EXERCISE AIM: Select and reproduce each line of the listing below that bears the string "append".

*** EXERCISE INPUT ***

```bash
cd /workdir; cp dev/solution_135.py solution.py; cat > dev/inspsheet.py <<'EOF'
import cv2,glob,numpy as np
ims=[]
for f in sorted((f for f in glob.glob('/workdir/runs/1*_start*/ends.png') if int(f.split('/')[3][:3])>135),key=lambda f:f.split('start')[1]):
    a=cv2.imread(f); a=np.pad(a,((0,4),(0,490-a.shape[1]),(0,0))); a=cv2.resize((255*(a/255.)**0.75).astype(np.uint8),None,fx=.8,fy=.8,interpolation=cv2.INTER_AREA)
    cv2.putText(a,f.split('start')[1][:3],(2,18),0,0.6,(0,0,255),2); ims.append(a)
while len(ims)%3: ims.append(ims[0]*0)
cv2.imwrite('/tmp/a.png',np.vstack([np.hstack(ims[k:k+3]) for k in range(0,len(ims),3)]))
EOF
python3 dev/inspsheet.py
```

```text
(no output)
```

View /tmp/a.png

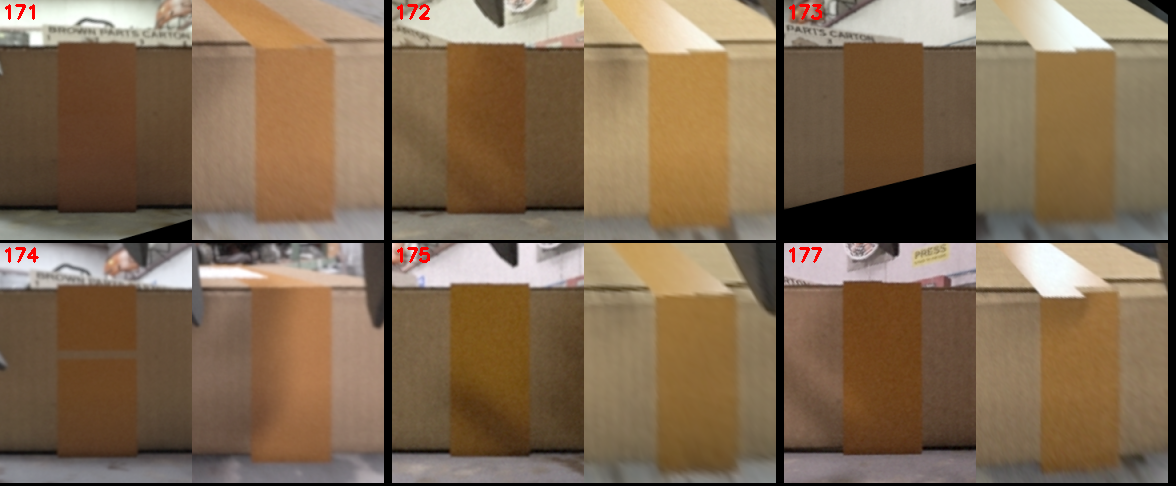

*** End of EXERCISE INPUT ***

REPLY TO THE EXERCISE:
    cv2.putText(a,f.split('start')[1][:3],(2,18),0,0.6,(0,0,255),2); ims.append(a)
while len(ims)%3: ims.append(ims[0]*0)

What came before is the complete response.